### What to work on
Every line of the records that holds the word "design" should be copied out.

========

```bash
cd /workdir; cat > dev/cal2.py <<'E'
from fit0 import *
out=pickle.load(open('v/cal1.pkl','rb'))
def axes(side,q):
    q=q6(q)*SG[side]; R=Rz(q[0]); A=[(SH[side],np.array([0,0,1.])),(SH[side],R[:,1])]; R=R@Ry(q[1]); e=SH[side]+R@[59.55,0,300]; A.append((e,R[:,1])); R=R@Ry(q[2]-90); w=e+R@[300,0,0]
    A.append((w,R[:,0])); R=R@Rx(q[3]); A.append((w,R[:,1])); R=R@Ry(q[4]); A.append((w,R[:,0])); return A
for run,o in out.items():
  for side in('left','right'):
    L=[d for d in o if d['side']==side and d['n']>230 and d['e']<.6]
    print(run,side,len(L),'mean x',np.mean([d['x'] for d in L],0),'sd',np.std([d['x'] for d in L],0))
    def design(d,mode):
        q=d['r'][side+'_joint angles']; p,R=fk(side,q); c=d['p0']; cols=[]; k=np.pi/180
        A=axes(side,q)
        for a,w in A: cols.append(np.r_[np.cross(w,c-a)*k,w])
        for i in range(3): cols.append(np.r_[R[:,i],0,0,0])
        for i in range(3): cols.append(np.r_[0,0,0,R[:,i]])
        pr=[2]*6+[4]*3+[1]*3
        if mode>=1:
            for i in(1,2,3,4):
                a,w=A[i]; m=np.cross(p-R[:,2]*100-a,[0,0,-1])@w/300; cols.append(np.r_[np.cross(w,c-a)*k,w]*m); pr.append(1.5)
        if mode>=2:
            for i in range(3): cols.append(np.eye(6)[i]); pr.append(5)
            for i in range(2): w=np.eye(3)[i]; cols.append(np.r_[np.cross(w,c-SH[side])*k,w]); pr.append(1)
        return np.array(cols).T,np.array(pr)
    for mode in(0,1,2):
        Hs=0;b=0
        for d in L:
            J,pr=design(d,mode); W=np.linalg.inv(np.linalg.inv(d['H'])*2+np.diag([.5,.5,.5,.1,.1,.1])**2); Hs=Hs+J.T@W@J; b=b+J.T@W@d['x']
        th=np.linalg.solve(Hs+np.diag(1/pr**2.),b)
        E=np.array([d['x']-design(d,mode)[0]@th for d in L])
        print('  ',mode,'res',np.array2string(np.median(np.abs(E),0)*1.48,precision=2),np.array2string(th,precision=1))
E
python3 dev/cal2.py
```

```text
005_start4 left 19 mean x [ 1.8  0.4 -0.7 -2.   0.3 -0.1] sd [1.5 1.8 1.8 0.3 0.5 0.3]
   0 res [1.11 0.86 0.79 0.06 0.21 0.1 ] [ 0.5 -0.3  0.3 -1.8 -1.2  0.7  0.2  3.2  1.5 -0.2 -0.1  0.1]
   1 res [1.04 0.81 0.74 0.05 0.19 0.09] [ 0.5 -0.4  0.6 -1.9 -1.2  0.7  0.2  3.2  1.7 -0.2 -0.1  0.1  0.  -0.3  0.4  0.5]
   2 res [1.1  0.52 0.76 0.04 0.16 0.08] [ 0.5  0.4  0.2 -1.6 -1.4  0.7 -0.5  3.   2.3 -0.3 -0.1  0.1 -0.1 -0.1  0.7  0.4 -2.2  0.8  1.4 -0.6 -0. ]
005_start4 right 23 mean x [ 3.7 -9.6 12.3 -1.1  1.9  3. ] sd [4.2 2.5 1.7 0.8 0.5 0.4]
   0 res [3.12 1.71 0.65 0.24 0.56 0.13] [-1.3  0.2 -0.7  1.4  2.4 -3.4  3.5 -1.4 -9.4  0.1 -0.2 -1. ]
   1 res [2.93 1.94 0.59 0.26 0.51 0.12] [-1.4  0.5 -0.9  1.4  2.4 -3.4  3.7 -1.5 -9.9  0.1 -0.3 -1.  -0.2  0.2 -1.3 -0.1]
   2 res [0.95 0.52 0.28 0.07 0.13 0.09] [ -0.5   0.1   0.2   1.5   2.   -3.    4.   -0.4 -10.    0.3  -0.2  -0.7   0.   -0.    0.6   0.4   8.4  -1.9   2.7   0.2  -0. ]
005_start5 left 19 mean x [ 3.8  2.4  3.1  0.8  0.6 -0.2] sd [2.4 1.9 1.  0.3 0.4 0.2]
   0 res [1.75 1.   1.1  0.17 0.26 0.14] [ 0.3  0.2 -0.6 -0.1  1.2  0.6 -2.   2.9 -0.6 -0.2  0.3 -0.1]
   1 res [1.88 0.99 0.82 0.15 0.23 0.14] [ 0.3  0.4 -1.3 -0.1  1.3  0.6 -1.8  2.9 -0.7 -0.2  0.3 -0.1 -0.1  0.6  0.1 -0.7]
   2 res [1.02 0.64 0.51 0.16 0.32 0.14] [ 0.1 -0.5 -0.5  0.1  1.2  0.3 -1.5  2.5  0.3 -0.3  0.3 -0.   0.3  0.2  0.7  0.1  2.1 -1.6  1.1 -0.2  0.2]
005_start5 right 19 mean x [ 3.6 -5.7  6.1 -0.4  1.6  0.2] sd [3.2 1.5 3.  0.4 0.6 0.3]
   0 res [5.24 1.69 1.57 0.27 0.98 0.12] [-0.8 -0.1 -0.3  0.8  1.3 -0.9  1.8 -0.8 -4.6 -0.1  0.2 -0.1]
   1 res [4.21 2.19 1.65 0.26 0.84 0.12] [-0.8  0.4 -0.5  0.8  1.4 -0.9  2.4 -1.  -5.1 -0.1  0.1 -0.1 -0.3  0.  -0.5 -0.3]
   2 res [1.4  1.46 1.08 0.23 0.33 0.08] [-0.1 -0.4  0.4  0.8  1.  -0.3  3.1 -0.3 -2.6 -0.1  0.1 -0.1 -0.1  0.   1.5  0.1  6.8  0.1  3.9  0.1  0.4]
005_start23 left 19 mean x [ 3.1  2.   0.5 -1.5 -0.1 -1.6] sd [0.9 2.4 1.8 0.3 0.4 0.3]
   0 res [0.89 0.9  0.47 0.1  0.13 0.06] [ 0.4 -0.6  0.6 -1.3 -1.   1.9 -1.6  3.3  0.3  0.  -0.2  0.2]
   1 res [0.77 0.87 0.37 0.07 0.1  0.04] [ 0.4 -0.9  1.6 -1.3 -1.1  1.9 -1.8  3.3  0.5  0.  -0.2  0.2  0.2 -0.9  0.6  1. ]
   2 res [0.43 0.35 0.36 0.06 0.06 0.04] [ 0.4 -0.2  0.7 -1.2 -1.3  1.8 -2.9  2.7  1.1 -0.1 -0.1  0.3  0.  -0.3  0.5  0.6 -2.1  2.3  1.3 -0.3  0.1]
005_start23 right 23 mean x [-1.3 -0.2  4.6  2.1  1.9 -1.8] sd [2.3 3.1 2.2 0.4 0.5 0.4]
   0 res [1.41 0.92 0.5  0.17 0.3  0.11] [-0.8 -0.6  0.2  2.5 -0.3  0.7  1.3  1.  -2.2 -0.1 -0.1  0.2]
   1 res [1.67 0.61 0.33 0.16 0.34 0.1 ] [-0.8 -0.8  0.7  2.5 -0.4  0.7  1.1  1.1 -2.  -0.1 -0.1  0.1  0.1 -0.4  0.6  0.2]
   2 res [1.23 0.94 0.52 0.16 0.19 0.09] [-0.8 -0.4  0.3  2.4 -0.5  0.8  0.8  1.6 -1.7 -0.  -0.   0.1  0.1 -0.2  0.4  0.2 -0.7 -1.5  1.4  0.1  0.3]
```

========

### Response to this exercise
    def design(d,mode):
            J,pr=design(d,mode); W=np.linalg.inv(np.linalg.inv(d['H'])*2+np.diag([.5,.5,.5,.1,.1,.1])**2); Hs=Hs+J.T@W@J; b=b+J.T@W@d['x']
        E=np.array([d['x']-design(d,mode)[0]@th for d in L])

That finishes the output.